Bonus 200 euro, perché dobbiamo dirgli addio

Il tanto atteso bonus 200 euro (già erogato a luglio) non è in agenda per i prossimi mesi. Ecco perché dobbiamo dirgli addio

Il tanto atteso bonus 200 euro è stato erogato per gran parte dei cittadini già durante il mese di luglio. Tuttavia, potremmo dirgli addio a causa della caduta del governo e della probabile cancellazione dell’indennità economica per i prossimi mesi, in quanto non rientrerebbe tra gli “affari correnti”.

(ANSA)

Dopo le dimissioni da parte di Mario Draghi dalla carica di Presidente del Consiglio dei Ministri, anche il bonus 200 euro è in pericolo. Una crisi che, purtroppo, mette in difficoltà un Paese già messo a terra dalla pandemia, dalla guerra e dalla crisi energetica che ha portato ad una gravissima inflazione. Ecco perché, dunque, dovremmo dire addio al bonus 200 euro.

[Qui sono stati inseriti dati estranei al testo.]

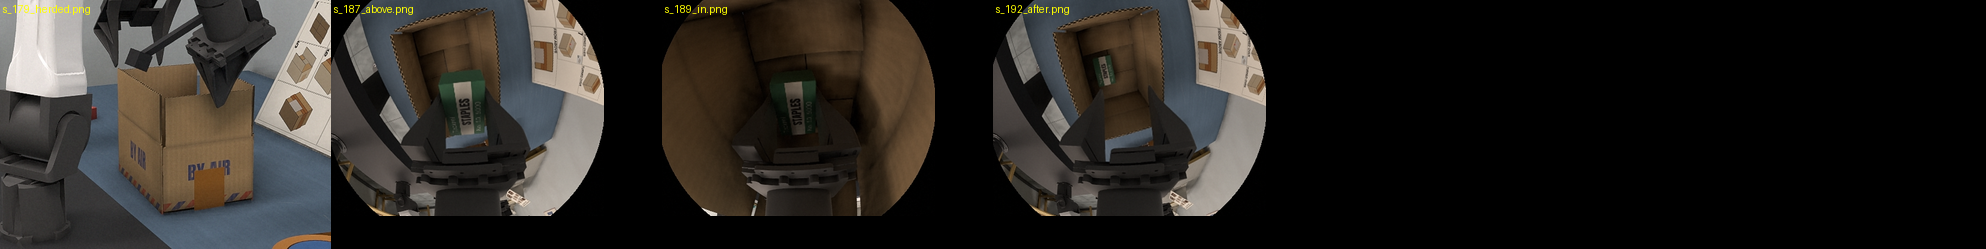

Bonus 200 euro, ecco perché dobbiamo dirgli addio

Gli strascichi della pandemia e la crescente inflazione, causata dall’aumento dei prezzi di energia, materie prime e, soprattutto, carburanti, hanno portato il Paese in una situazione di crisi che ha messo in pericolo il portafogli degli italiani. Ecco perché il governo Draghi aveva deciso di stanziare un bonus da 200 euro per sostenere i cittadini più in difficoltà.

Con il decreto Aiuti, si sarebbe dovuto ottenere la proroga del sussidio che, però, non arriverà a causa della caduta del governo. L’esecutivo, infatti, resterà in carica per risolvere quelli che vengono definiti “affari correnti” fino a elezioni prossime. Dunque, l’approvazione del decreto Aiuti potrebbe non rientrare tra questi.

L’indennità economica prevista dal bonus 200 euro è stata certamente utile per milioni di italiani in questo momento di difficoltà economica, segnato dal crescente aumento dei prezzi. Tuttavia, l’inflazione esponenziale stanno rendendo quasi inutili anche misure di questo tipo.

(ANSA/ETTORE FERRARI)

È proprio per questo che, dunque, si attendeva una tanto sperata proroga del bonus, in modo da dare ai cittadini maggiore respiro. Ma dopo la caduta del governo l’approvazione di tale proroga sembra solo un lontano miraggio.

Il governo continuerà semplicemente a sbrigare i dossier e gli affari correnti, con i gruppi di interesse che chiedono l’inserimento tra questi del decreto Aiuti. Tuttavia, ad oggi non ci sono alcune certezze che questo possa avvenire e resterà attendere le decisioni che avverranno nei prossimi mesi.